Le vice-président américain Vance : La Turquie doit jouer un rôle constructif à Gaza
Le vice-président américain James David Vance a déclaré qu'il estimait que la Turquie devait jouer un « rôle constructif » à Gaza.
İHA
Le vice-président américain James David Vance s'est exprimé lors de l'inauguration du centre de coordination américano-israélien établi en Israël pour le cessez-le-feu dans la bande de Gaza.

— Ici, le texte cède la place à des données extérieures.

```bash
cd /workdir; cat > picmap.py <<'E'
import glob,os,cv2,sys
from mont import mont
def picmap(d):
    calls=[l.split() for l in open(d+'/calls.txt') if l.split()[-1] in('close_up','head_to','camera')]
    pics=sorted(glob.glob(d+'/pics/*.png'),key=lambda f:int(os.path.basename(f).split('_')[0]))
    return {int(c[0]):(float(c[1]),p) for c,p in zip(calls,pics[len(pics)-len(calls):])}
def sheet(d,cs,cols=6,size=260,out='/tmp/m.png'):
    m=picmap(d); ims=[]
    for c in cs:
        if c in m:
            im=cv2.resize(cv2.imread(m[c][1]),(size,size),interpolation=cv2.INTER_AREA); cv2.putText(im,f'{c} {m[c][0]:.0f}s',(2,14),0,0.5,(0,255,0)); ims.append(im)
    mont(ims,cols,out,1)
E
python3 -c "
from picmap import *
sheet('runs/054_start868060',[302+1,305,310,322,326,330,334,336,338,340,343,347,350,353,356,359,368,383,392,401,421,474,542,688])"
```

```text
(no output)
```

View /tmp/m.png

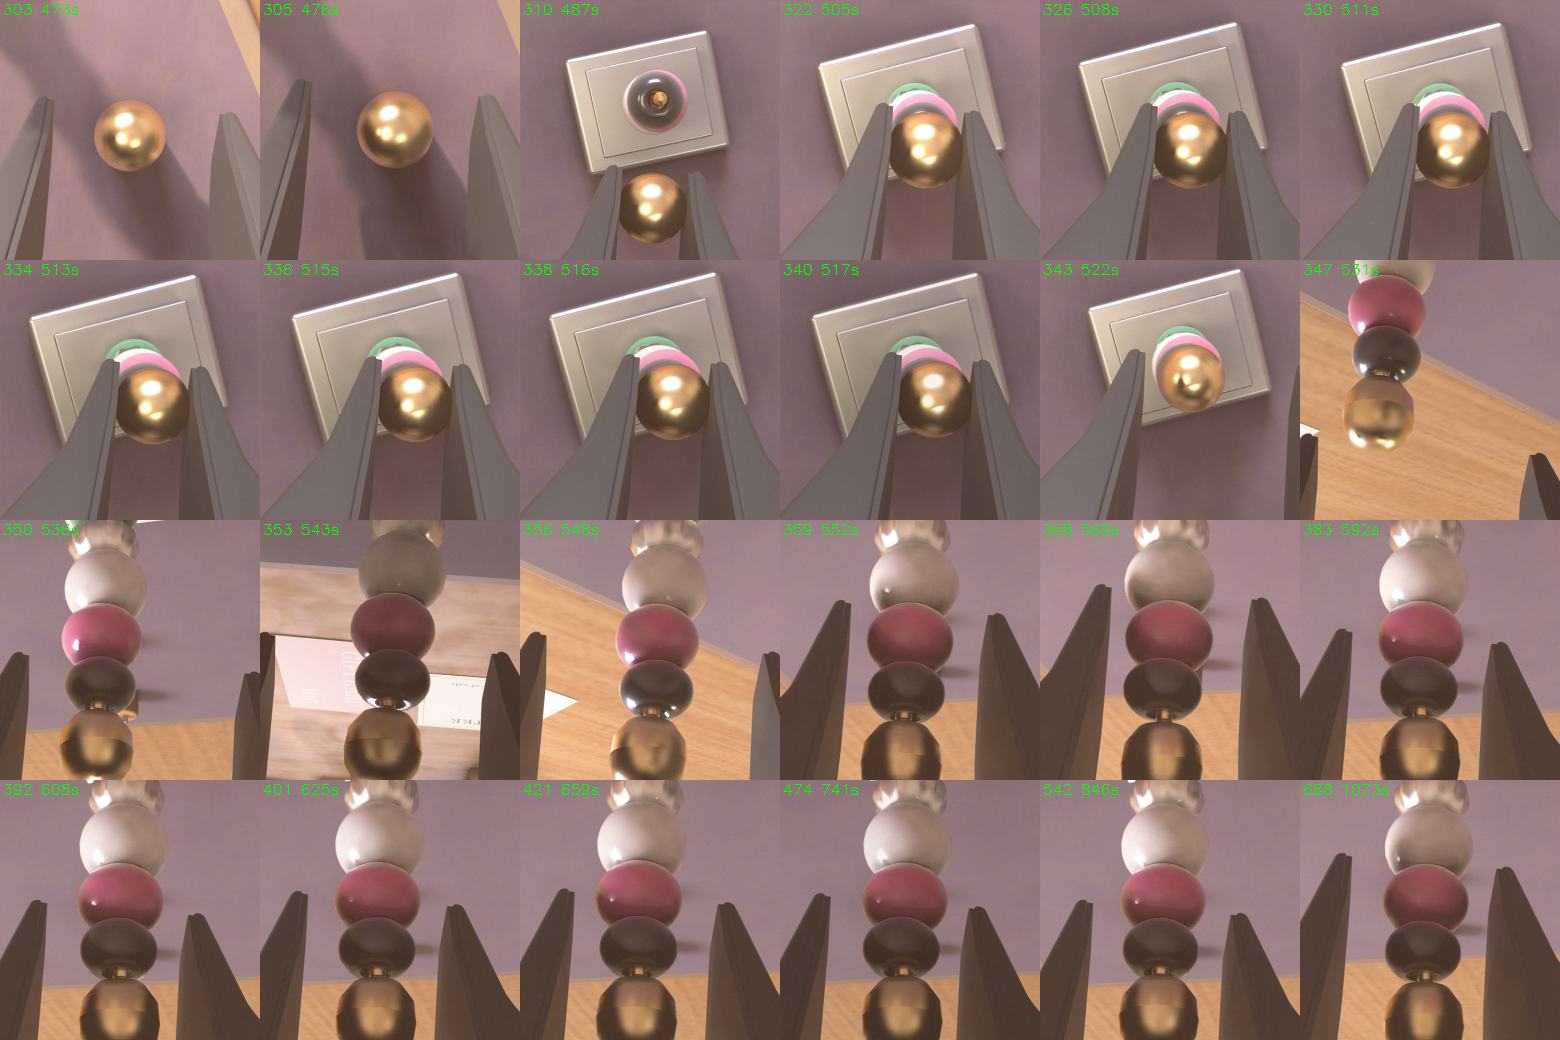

L'envoyé spécial du président américain Donald Trump pour le Moyen-Orient, Steve Witkoff, ainsi que le gendre de Trump, Jared Kushner, étaient également présents aux côtés de Vance.
Vance a affirmé que le plan de paix à Gaza se déroulait « mieux que prévu », déclarant : « Une semaine s'est écoulée depuis le plan de paix historique du président américain Donald Trump pour le Moyen-Orient, et les choses, honnêtement, se passent mieux que ce à quoi je m'attendais. »
Vance a expliqué que dans ce centre de coopération civilo-militaire nouvellement inauguré, les Israéliens et les Américains travailleraient main dans la main pour reconstruire Gaza, instaurer une paix à long terme et maintenir cette paix, ajoutant : « Il y a beaucoup de travail à faire et cela prendra beaucoup de temps. »
En réponse à une question sur la future gouvernance de la bande de Gaza, Vance a déclaré : « Je ne connais pas la réponse à cette question », soulignant que la sécurité et la reconstruction étaient les priorités.
Précisant que le rapatriement des dépouilles des otages israéliens depuis Gaza « ne se ferait pas du jour au lendemain », Vance a ajouté : « Certains de ces otages sont enterrés sous des milliers de tonnes de décombres. Personne ne sait où se trouvent certains d'entre eux. Cela ne signifie pas que nous n'essaierons pas de les atteindre ou que nous n'y parviendrons pas. Cela signifie simplement que nous devons être un peu patients. Cela prendra du temps. »
Indiquant que le désarmement du Hamas prendrait également du temps, Vance a déclaré : « Cependant, à ce stade, je suis convaincu que cette paix sera durable et pérenne, et si le Hamas ne coopère pas, comme l'a dit le président américain, le Hamas sera éliminé. »
Vance a affirmé que les États-Unis n'enverraient pas de troupes à Gaza, déclarant : « Il est important que les Américains sachent une chose : aucun soldat américain ne sera déployé à Gaza. Tous nos chefs militaires l'ont clairement indiqué. »
Expliquant que le rôle des États-Unis consisterait à assurer la coordination entre leurs alliés et à servir de médiateur pour les conditions du cessez-le-feu entre Israël et le Hamas, Vance a déclaré : « Je pense que tout le monde devrait être fier du point où nous en sommes aujourd'hui. Cela nécessitera des efforts constants. Cela nécessitera une surveillance et un contrôle continus. »
Concernant la Turquie, l'une des parties à l'accord de cessez-le-feu à Gaza, Vance a déclaré qu'il pensait que la Turquie devait jouer un « rôle constructif » à Gaza, précisant que cela pourrait se faire dans les domaines de la finance, de la construction ou de la communication.
« C'ÉTAIT UN DÉFI EN SOI »
Witkoff, pour sa part, a déclaré que le cessez-le-feu se poursuivait et qu'ils étaient très fiers de ce qui avait été accompli. Witkoff a ajouté : « Signer cet accord était un défi en soi, mais ce qui compte vraiment, c'est la mise en œuvre de l'accord, et je pense que c'est un développement qui dépasse ce que nous imaginions actuellement. »
Affirmant que le centre dirigé par les États-Unis et établi en Israël pour surveiller le cessez-le-feu pourrait servir de modèle pour mettre fin aux futurs conflits, Witkoff a déclaré : « Nous apprenons beaucoup en essayant de comprendre dans les moindres détails comment organiser l'accord de paix et comment passer de la guerre à la paix. »
Kushner a indiqué que des progrès avaient été réalisés dans le rapatriement des dépouilles des otages israéliens de la bande de Gaza, affirmant qu'il était « possible » de construire un nouvel avenir à Gaza et qu'il était important que toutes les parties travaillent ensemble pour y parvenir.
Kushner a également annoncé que les fonds de reconstruction ne seraient pas transférés vers les zones de Gaza sous le contrôle du Hamas.